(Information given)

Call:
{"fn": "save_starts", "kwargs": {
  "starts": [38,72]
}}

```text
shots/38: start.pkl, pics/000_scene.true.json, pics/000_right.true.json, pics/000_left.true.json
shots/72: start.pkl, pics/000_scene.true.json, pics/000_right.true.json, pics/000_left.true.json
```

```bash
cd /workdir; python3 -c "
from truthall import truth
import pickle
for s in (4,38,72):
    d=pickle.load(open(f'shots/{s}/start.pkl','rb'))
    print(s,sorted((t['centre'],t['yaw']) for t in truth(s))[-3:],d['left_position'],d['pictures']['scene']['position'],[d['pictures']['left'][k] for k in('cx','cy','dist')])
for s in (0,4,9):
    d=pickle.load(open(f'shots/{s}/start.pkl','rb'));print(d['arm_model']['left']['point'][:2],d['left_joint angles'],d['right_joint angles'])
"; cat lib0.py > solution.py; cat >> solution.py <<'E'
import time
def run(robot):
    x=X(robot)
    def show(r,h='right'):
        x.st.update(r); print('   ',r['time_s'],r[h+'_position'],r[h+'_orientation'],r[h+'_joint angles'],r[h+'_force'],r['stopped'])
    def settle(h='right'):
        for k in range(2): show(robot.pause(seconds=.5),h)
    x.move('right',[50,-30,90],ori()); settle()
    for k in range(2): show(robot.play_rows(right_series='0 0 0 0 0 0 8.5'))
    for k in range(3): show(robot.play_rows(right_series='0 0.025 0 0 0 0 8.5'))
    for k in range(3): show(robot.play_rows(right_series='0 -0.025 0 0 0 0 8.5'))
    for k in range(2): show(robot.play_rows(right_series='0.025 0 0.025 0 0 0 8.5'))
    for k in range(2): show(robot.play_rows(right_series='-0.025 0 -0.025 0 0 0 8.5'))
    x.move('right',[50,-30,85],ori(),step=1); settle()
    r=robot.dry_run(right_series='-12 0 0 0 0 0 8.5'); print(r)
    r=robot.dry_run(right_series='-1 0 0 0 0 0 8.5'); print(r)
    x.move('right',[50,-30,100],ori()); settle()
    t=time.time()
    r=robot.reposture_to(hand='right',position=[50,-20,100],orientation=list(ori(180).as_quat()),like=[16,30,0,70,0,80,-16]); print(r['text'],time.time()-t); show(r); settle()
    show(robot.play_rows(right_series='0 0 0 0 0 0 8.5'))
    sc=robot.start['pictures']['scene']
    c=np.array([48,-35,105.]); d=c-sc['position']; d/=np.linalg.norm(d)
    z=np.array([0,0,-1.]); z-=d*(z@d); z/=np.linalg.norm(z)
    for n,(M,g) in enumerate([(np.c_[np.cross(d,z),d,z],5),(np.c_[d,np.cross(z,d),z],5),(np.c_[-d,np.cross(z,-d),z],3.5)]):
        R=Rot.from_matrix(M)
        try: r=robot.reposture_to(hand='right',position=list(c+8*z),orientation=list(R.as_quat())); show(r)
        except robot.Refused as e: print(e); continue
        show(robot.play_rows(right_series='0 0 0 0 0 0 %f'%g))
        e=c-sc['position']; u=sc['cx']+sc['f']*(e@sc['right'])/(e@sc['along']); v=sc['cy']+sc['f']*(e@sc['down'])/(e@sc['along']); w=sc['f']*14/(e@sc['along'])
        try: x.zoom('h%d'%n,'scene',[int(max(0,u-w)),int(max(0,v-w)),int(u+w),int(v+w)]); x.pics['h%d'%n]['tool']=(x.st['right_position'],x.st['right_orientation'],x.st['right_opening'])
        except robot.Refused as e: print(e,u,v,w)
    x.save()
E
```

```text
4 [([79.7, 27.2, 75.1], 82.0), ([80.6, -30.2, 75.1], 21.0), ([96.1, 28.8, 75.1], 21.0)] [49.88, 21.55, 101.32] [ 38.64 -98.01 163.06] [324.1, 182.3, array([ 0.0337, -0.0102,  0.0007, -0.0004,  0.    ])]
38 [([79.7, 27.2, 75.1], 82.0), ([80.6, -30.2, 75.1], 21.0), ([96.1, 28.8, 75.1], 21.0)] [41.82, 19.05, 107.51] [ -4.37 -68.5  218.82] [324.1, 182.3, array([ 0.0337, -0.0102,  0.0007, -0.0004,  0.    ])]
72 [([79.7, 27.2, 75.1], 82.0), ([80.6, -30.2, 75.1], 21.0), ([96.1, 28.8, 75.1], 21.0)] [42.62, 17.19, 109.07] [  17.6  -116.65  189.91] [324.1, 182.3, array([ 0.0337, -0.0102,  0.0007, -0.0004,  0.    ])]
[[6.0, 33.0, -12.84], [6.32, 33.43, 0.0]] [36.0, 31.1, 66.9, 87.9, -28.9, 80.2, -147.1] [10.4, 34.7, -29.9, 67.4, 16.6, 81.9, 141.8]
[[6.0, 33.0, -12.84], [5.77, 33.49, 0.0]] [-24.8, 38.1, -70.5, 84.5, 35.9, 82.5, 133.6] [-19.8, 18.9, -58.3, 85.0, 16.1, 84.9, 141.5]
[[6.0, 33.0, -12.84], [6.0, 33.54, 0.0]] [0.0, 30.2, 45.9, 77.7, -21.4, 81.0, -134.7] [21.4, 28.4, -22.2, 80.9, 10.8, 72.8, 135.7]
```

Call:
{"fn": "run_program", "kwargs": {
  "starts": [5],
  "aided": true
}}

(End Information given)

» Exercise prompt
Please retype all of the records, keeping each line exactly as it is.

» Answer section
Call:
{"fn": "save_starts", "kwargs": {
  "starts": [38,72]
}}

```text
shots/38: start.pkl, pics/000_scene.true.json, pics/000_right.true.json, pics/000_left.true.json
shots/72: start.pkl, pics/000_scene.true.json, pics/000_right.true.json, pics/000_left.true.json
```

```bash
cd /workdir; python3 -c "
from truthall import truth
import pickle
for s in (4,38,72):
    d=pickle.load(open(f'shots/{s}/start.pkl','rb'))
    print(s,sorted((t['centre'],t['yaw']) for t in truth(s))[-3:],d['left_position'],d['pictures']['scene']['position'],[d['pictures']['left'][k] for k in('cx','cy','dist')])
for s in (0,4,9):
    d=pickle.load(open(f'shots/{s}/start.pkl','rb'));print(d['arm_model']['left']['point'][:2],d['left_joint angles'],d['right_joint angles'])
"; cat lib0.py > solution.py; cat >> solution.py <<'E'
import time
def run(robot):
    x=X(robot)
    def show(r,h='right'):
        x.st.update(r); print('   ',r['time_s'],r[h+'_position'],r[h+'_orientation'],r[h+'_joint angles'],r[h+'_force'],r['stopped'])
    def settle(h='right'):
        for k in range(2): show(robot.pause(seconds=.5),h)
    x.move('right',[50,-30,90],ori()); settle()
    for k in range(2): show(robot.play_rows(right_series='0 0 0 0 0 0 8.5'))
    for k in range(3): show(robot.play_rows(right_series='0 0.025 0 0 0 0 8.5'))
    for k in range(3): show(robot.play_rows(right_series='0 -0.025 0 0 0 0 8.5'))
    for k in range(2): show(robot.play_rows(right_series='0.025 0 0.025 0 0 0 8.5'))
    for k in range(2): show(robot.play_rows(right_series='-0.025 0 -0.025 0 0 0 8.5'))
    x.move('right',[50,-30,85],ori(),step=1); settle()
    r=robot.dry_run(right_series='-12 0 0 0 0 0 8.5'); print(r)
    r=robot.dry_run(right_series='-1 0 0 0 0 0 8.5'); print(r)
    x.move('right',[50,-30,100],ori()); settle()
    t=time.time()
    r=robot.reposture_to(hand='right',position=[50,-20,100],orientation=list(ori(180).as_quat()),like=[16,30,0,70,0,80,-16]); print(r['text'],time.time()-t); show(r); settle()
    show(robot.play_rows(right_series='0 0 0 0 0 0 8.5'))
    sc=robot.start['pictures']['scene']
    c=np.array([48,-35,105.]); d=c-sc['position']; d/=np.linalg.norm(d)
    z=np.array([0,0,-1.]); z-=d*(z@d); z/=np.linalg.norm(z)
    for n,(M,g) in enumerate([(np.c_[np.cross(d,z),d,z],5),(np.c_[d,np.cross(z,d),z],5),(np.c_[-d,np.cross(z,-d),z],3.5)]):
        R=Rot.from_matrix(M)
        try: r=robot.reposture_to(hand='right',position=list(c+8*z),orientation=list(R.as_quat())); show(r)
        except robot.Refused as e: print(e); continue
        show(robot.play_rows(right_series='0 0 0 0 0 0 %f'%g))
        e=c-sc['position']; u=sc['cx']+sc['f']*(e@sc['right'])/(e@sc['along']); v=sc['cy']+sc['f']*(e@sc['down'])/(e@sc['along']); w=sc['f']*14/(e@sc['along'])
        try: x.zoom('h%d'%n,'scene',[int(max(0,u-w)),int(max(0,v-w)),int(u+w),int(v+w)]); x.pics['h%d'%n]['tool']=(x.st['right_position'],x.st['right_orientation'],x.st['right_opening'])
        except robot.Refused as e: print(e,u,v,w)
    x.save()
E
```

```text
4 [([79.7, 27.2, 75.1], 82.0), ([80.6, -30.2, 75.1], 21.0), ([96.1, 28.8, 75.1], 21.0)] [49.88, 21.55, 101.32] [ 38.64 -98.01 163.06] [324.1, 182.3, array([ 0.0337, -0.0102,  0.0007, -0.0004,  0.    ])]
38 [([79.7, 27.2, 75.1], 82.0), ([80.6, -30.2, 75.1], 21.0), ([96.1, 28.8, 75.1], 21.0)] [41.82, 19.05, 107.51] [ -4.37 -68.5  218.82] [324.1, 182.3, array([ 0.0337, -0.0102,  0.0007, -0.0004,  0.    ])]
72 [([79.7, 27.2, 75.1], 82.0), ([80.6, -30.2, 75.1], 21.0), ([96.1, 28.8, 75.1], 21.0)] [42.62, 17.19, 109.07] [  17.6  -116.65  189.91] [324.1, 182.3, array([ 0.0337, -0.0102,  0.0007, -0.0004,  0.    ])]
[[6.0, 33.0, -12.84], [6.32, 33.43, 0.0]] [36.0, 31.1, 66.9, 87.9, -28.9, 80.2, -147.1] [10.4, 34.7, -29.9, 67.4, 16.6, 81.9, 141.8]
[[6.0, 33.0, -12.84], [5.77, 33.49, 0.0]] [-24.8, 38.1, -70.5, 84.5, 35.9, 82.5, 133.6] [-19.8, 18.9, -58.3, 85.0, 16.1, 84.9, 141.5]
[[6.0, 33.0, -12.84], [6.0, 33.54, 0.0]] [0.0, 30.2, 45.9, 77.7, -21.4, 81.0, -134.7] [21.4, 28.4, -22.2, 80.9, 10.8, 72.8, 135.7]
```

Call:
{"fn": "run_program", "kwargs": {
  "starts": [5],
  "aided": true
}}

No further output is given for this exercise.